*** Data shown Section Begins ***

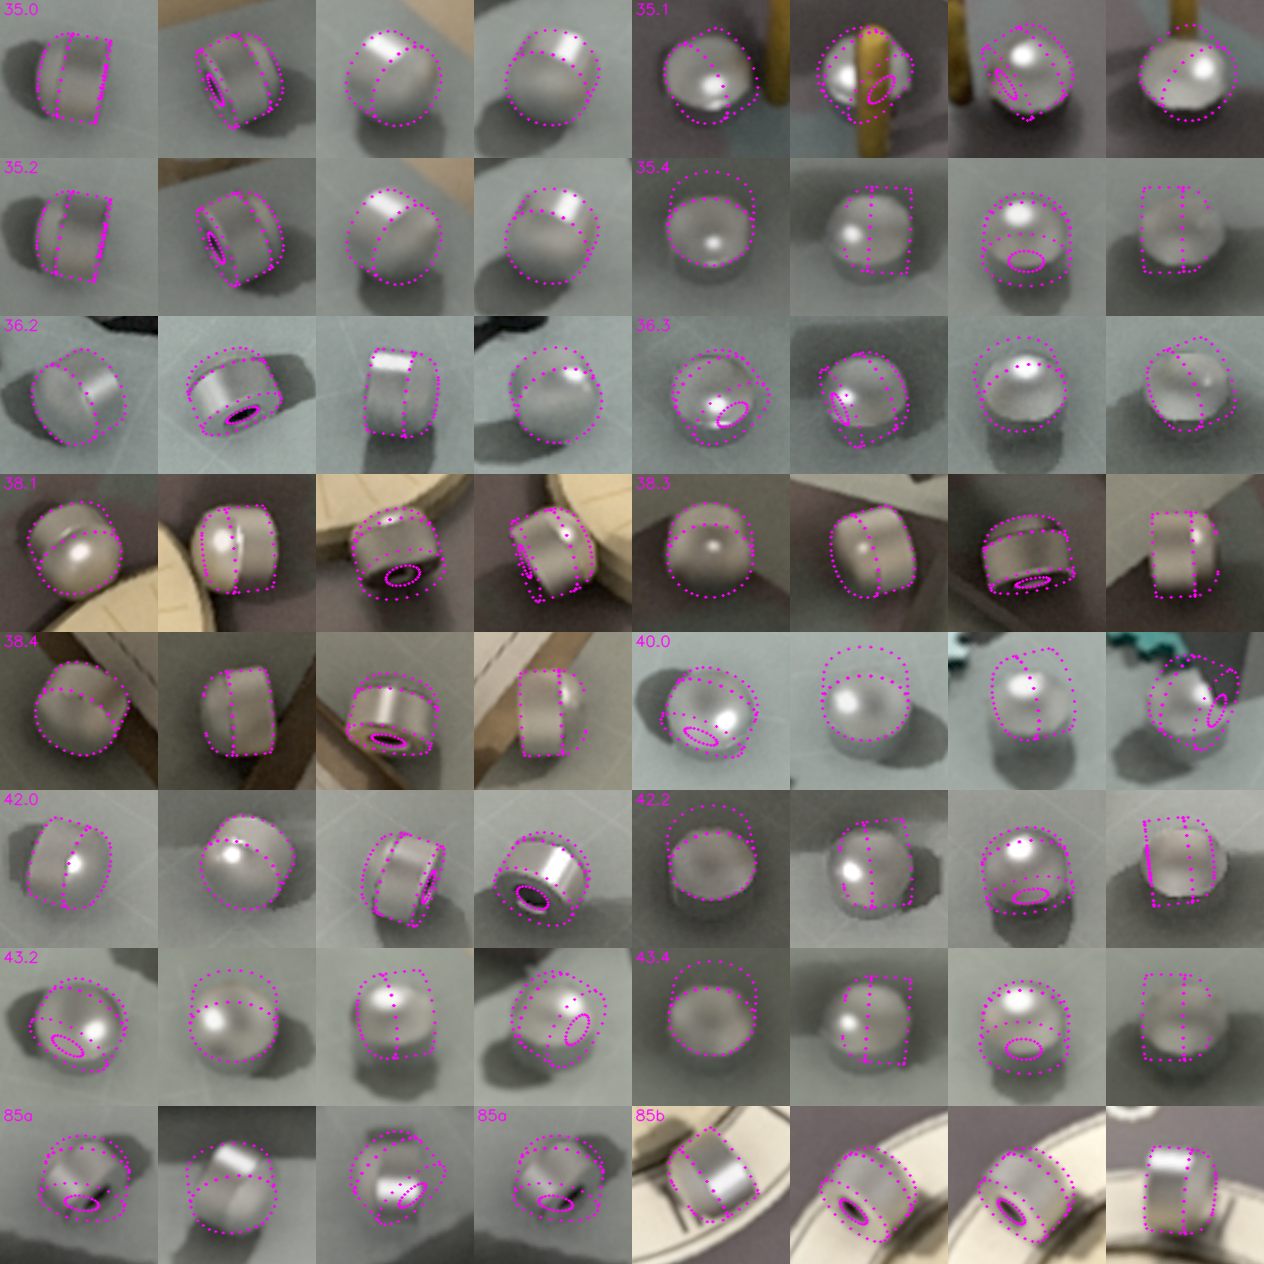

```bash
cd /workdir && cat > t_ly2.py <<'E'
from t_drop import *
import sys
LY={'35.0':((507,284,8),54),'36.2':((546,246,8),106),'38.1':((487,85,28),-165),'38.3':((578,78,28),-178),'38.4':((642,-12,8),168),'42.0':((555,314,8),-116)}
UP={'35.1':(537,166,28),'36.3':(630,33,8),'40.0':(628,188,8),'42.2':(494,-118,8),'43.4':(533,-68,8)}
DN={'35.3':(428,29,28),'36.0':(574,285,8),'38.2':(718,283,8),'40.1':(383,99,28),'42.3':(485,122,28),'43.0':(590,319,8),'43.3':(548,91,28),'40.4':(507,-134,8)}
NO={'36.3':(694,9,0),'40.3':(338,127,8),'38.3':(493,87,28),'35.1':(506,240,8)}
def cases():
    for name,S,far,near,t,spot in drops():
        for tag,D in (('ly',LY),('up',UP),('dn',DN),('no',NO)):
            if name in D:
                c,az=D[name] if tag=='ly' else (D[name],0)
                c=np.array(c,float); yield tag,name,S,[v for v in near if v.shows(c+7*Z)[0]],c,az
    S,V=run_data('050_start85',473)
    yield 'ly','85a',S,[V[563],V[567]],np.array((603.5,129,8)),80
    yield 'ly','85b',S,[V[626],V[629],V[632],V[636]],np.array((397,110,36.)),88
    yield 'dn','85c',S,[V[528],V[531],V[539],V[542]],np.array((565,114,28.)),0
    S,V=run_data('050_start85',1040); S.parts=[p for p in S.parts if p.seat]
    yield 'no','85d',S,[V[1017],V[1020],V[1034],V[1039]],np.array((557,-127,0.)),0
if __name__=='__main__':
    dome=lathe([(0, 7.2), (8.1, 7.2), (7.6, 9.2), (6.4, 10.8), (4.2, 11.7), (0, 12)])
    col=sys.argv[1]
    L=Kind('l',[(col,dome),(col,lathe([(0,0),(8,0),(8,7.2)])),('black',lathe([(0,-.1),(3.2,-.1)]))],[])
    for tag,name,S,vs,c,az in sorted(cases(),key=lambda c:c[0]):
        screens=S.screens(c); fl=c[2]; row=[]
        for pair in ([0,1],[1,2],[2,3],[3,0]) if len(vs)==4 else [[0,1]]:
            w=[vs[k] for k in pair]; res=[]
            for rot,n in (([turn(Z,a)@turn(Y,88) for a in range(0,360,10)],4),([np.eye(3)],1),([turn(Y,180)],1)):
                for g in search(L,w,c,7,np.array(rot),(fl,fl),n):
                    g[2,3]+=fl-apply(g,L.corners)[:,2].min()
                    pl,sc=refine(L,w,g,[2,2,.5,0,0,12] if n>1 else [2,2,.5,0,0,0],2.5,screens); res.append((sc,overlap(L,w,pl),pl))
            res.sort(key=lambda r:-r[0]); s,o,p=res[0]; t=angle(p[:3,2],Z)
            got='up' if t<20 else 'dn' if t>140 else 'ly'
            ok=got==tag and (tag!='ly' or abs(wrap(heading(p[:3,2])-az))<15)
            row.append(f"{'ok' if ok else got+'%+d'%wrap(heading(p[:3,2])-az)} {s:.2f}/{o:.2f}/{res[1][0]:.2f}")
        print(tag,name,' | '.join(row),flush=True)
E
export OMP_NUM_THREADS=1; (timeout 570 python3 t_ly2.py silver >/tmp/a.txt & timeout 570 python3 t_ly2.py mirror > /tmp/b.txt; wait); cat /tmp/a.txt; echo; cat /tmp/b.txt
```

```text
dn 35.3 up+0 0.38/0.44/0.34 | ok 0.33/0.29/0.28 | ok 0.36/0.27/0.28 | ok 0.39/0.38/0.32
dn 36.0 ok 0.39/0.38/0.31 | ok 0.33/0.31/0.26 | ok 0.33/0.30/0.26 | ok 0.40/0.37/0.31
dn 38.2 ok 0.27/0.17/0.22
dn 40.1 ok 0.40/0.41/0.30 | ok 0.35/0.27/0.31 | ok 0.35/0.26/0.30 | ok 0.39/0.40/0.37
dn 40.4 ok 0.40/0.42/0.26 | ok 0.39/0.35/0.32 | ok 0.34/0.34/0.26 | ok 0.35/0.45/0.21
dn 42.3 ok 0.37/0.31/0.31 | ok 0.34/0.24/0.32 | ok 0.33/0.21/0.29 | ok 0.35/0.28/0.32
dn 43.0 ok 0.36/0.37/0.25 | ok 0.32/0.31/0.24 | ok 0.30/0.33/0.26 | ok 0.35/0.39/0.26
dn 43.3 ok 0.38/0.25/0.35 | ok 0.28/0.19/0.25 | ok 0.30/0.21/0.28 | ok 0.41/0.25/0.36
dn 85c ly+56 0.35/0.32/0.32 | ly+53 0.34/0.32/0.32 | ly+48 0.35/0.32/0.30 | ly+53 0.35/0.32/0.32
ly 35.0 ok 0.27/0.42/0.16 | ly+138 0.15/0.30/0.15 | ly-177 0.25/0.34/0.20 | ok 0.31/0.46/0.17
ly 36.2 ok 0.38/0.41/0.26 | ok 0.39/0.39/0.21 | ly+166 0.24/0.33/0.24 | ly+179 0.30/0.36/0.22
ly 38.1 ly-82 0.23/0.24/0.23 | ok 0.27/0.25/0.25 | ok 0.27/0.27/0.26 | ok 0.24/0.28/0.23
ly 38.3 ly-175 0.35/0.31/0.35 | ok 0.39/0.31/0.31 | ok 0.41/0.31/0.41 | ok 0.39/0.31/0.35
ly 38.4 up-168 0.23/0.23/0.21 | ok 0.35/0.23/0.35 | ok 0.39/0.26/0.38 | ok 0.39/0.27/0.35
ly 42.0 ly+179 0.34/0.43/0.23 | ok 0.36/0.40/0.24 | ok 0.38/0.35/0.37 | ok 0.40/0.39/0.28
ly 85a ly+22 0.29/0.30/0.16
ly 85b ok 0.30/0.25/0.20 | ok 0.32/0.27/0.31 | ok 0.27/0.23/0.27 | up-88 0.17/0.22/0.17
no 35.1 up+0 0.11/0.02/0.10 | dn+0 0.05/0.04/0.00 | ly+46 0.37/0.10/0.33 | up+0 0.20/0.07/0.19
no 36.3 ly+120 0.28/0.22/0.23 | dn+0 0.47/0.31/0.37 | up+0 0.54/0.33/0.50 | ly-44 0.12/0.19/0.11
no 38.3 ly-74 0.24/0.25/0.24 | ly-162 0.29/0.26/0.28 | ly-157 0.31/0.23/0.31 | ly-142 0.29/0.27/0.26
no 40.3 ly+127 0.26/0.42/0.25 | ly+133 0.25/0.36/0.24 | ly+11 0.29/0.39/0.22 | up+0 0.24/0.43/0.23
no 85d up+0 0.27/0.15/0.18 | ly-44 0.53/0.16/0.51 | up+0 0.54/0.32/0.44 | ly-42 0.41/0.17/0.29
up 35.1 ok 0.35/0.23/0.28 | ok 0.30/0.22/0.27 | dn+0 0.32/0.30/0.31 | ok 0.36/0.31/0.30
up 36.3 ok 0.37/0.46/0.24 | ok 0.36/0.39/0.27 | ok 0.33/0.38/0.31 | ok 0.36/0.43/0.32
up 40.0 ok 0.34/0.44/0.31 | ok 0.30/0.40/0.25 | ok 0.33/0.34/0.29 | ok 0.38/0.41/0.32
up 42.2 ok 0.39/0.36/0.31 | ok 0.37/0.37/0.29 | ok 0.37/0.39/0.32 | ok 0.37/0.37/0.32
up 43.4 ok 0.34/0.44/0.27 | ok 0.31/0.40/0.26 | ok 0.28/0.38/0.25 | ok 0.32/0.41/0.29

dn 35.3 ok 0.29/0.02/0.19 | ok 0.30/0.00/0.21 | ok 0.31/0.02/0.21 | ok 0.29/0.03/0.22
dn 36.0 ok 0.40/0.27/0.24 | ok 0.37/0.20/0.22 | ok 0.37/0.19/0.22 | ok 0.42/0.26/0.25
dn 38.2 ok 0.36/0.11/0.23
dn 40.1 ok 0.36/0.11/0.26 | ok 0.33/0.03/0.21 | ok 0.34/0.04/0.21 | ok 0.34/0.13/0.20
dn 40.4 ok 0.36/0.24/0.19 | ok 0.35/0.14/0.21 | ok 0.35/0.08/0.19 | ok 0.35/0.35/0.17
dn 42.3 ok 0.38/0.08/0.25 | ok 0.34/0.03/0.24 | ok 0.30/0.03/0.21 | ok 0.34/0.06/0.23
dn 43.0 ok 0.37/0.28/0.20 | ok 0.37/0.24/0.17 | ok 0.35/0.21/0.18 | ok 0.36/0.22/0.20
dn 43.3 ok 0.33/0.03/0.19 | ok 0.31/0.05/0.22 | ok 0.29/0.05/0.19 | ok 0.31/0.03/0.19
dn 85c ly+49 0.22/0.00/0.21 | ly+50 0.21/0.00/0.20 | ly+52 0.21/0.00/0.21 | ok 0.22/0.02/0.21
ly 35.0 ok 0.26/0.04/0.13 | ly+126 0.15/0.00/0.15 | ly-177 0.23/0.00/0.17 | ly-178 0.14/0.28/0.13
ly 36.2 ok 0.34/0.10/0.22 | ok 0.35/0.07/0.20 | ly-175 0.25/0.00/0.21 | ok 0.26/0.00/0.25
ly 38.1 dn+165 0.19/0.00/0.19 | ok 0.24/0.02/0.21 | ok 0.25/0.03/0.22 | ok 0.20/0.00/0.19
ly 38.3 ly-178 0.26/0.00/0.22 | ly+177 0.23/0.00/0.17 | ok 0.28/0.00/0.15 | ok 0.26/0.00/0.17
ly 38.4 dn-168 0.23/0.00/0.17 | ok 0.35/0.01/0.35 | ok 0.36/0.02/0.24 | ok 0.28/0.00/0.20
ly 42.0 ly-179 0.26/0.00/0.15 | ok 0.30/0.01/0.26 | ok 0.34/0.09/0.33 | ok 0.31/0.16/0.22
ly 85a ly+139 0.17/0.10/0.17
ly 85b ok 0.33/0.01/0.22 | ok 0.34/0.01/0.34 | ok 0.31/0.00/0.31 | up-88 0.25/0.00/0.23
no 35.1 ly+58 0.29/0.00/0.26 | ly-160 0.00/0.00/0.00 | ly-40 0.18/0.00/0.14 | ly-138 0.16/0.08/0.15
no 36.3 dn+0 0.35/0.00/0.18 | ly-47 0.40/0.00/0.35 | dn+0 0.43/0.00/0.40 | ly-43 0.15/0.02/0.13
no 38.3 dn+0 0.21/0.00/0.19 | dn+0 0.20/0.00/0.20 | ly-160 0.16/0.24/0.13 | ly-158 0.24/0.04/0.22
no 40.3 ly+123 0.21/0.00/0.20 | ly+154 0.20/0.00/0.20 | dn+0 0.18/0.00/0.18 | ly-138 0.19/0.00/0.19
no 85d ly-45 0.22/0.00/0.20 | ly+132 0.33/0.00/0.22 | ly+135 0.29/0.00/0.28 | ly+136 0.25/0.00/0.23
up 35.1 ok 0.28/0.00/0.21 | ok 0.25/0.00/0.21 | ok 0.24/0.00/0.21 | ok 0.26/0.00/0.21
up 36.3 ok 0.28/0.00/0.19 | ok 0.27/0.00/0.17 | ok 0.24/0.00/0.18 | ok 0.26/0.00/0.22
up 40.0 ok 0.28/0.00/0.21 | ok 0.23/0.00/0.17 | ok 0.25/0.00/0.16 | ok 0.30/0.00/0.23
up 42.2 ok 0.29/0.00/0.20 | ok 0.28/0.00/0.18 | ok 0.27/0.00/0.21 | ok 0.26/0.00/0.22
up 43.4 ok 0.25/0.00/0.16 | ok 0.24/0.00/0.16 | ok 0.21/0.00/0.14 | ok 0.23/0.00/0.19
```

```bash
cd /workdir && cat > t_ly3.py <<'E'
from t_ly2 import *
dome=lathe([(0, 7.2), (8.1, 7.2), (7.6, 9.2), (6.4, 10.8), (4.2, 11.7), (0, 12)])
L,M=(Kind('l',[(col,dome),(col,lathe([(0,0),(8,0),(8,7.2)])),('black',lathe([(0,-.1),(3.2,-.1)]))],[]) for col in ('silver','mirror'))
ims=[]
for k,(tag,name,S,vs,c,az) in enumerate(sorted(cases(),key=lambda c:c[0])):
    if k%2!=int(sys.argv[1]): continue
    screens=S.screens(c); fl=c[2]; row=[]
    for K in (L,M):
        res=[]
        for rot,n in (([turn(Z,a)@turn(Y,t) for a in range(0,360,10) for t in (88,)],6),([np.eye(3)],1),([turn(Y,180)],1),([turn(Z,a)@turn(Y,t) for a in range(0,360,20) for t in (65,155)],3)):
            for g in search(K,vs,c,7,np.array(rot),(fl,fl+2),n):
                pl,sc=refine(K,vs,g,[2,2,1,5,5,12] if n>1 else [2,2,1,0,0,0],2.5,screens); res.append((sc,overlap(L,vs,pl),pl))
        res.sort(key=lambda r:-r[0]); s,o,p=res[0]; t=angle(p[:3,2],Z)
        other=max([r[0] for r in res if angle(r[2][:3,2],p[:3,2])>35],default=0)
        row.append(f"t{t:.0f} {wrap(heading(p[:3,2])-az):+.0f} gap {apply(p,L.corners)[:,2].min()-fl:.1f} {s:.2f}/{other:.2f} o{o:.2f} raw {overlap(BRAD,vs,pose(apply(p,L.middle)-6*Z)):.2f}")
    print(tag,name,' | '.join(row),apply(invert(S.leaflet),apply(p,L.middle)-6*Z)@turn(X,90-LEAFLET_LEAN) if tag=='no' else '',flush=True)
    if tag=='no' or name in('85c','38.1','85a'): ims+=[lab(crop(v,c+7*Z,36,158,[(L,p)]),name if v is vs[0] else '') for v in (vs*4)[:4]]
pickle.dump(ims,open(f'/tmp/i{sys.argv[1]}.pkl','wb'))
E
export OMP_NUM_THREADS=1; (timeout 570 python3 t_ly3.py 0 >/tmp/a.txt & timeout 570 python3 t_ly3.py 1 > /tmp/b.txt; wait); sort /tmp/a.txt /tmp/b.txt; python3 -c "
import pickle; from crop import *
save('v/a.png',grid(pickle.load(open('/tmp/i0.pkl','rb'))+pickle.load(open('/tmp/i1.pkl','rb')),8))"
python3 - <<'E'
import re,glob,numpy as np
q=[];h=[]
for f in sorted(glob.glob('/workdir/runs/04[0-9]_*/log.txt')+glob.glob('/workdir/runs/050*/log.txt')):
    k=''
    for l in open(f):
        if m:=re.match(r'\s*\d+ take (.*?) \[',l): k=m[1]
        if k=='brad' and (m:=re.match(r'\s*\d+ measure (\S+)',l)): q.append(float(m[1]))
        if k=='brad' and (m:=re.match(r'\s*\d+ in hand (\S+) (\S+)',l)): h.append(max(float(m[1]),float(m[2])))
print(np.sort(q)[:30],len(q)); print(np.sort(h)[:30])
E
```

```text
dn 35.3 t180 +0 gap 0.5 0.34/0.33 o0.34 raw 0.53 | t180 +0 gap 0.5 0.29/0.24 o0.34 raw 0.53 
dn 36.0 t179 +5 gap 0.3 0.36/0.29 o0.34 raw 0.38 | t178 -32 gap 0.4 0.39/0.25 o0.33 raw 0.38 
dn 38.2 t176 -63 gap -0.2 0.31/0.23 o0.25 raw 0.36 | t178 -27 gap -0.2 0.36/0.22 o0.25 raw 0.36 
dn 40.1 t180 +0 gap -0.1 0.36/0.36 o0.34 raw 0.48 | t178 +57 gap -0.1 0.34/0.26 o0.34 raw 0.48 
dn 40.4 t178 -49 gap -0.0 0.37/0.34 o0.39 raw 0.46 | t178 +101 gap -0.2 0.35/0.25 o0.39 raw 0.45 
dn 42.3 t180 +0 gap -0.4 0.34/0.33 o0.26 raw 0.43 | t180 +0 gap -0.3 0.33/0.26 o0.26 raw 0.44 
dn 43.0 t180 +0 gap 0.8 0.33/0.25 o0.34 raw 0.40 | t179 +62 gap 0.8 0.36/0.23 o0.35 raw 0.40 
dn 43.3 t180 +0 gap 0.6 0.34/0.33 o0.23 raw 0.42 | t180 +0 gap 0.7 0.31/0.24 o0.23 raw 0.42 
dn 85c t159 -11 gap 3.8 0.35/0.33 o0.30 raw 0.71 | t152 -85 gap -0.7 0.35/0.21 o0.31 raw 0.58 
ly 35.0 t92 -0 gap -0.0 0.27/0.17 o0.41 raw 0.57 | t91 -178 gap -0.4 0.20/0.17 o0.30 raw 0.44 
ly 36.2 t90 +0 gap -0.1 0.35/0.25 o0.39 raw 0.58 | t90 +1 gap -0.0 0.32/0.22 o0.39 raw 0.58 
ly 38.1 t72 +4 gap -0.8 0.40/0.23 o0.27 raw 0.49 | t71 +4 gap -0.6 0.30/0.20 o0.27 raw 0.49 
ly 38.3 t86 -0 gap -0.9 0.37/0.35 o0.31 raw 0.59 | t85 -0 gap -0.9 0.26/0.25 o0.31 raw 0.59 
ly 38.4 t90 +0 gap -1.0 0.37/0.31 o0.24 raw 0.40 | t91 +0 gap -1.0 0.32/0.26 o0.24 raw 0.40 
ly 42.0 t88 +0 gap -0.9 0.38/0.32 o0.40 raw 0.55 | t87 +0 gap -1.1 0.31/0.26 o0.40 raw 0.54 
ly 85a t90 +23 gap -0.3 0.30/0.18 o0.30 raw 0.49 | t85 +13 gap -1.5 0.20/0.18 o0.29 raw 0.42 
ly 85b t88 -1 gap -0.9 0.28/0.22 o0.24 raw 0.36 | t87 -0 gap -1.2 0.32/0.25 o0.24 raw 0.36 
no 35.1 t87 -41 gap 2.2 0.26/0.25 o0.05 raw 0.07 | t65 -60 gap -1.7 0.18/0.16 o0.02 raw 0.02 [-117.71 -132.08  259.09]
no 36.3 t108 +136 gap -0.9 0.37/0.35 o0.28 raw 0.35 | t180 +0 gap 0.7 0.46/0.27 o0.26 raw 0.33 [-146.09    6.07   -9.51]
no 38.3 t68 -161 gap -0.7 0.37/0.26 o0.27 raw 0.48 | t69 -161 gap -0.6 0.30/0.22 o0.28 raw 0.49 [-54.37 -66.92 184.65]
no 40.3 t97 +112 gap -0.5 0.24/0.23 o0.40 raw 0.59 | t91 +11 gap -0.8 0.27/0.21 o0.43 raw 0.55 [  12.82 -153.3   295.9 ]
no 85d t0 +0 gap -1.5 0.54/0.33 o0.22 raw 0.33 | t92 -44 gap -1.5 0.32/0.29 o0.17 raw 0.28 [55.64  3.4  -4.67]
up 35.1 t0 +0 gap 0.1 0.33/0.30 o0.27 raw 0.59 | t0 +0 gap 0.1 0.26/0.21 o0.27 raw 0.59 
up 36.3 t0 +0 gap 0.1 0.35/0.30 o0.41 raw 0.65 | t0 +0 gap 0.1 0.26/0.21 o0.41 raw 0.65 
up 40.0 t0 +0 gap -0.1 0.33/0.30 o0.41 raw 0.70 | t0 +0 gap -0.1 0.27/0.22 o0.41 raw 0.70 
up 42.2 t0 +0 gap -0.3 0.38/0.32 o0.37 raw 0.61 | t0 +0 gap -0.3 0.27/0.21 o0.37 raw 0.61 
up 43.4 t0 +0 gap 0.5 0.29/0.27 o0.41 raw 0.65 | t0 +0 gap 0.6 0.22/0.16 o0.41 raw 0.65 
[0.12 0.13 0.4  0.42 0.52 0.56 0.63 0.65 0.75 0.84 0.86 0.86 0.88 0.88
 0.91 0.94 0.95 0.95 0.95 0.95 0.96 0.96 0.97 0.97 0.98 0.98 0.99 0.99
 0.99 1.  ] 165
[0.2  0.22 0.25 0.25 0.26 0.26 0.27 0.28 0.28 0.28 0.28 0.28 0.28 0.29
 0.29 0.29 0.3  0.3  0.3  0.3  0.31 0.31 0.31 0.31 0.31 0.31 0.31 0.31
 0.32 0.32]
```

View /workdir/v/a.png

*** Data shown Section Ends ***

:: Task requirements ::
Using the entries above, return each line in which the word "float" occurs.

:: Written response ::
                c=np.array(c,float); yield tag,name,S,[v for v in near if v.shows(c+7*Z)[0]],c,az
        if k=='brad' and (m:=re.match(r'\s*\d+ measure (\S+)',l)): q.append(float(m[1]))
        if k=='brad' and (m:=re.match(r'\s*\d+ in hand (\S+) (\S+)',l)): h.append(max(float(m[1]),float(m[2])))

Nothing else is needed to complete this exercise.